My real thing is baking pies. Another of the unpleasant things I’ve learned about myself during the pandemic is that I absolutely just baked pies to be a show-off, because I have not baked a pie for myself nor for my family this whole time. I have won two separate awards for pie-making. This is literally the only thing I will ever brag about. The first one was for a chocolate silk pie and the second one was for a custard pie that was flavored with this Bangladeshi five-spice.

A baking aside: Anytime I have to grease a pan, I use a 1:1:1 mix of Crisco, vegetable oil, and flour that I make in batches and keep for all my pan-lube needs. It works about a billion times better than spray grease. YOU’RE WELCOME.

§ In the NY Times Magazine, a long piece about The Black Nerds Redefining the Culture that talks to a lot of people about being a Blerd, Afrofuturism, and fandom in general:

Back in the 1980s in Mobile, Ala., two cousins — a boy and a girl — spent hours together conjuring imagined worlds. He loved comic books; the Incredible Hulk series was his favorite because, though the boy could never be white like Bruce Banner, he could perhaps turn green like the Hulk.

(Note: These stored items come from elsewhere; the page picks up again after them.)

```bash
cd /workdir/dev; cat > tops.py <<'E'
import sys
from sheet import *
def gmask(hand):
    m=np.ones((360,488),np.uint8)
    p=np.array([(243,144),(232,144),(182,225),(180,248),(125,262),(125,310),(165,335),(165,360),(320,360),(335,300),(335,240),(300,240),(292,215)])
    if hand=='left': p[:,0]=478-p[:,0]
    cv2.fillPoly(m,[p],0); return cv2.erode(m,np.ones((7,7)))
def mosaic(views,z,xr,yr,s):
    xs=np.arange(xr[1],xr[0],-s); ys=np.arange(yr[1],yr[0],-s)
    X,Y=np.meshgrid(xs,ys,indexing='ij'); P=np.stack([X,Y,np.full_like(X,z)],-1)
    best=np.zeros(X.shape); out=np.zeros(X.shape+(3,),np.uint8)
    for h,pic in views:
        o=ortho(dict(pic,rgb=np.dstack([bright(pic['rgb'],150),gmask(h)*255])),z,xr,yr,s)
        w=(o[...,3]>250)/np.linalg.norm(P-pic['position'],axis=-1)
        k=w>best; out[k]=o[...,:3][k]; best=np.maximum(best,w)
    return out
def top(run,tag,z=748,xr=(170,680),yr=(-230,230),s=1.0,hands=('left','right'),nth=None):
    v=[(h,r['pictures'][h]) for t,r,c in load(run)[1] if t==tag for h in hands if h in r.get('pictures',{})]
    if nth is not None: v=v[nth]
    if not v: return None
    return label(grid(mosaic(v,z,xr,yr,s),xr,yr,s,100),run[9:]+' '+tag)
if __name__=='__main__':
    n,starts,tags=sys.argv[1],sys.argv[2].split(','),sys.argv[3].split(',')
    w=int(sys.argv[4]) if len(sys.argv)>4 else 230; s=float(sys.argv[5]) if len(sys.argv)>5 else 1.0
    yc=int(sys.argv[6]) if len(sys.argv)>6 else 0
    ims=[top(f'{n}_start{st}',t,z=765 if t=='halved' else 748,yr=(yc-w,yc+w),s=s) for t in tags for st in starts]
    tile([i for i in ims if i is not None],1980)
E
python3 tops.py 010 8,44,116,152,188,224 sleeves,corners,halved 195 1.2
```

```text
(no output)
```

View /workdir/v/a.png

She loved science fiction; Tanith Lee and C.S. Friedman enchanted her, as did Octavia E. Butler, who was Black like her. Fast forward half their lifetimes and the boy, now a 48-year-old man, the stand-up comic and political commentator W. Kamau Bell, has won three consecutive Emmys for CNN’s “The United Shades of America.” The girl, now a 48-year-old woman, the novelist N.K. Jemisin, has won three consecutive Hugo Awards for the novels in her Broken Earth trilogy. “I get goose bumps thinking about it,” Bell says. “The two of us in my grandmother’s house as kids laying on the floor, her writing and me drawing and ultimately clinging together because we didn’t feel like we fit in.” That sense is common to Black nerds, particularly among those who grew up before there was a name to call themselves. “I was in my 30s before I heard the word ‘Blerd.’ And I thought, ‘That would have been helpful when I was 12,’” Bell says. According to him, it’s about “planting a flag.” Blerd stakes a claim for the free and full exercise of Black individuality within the space of a collective identity.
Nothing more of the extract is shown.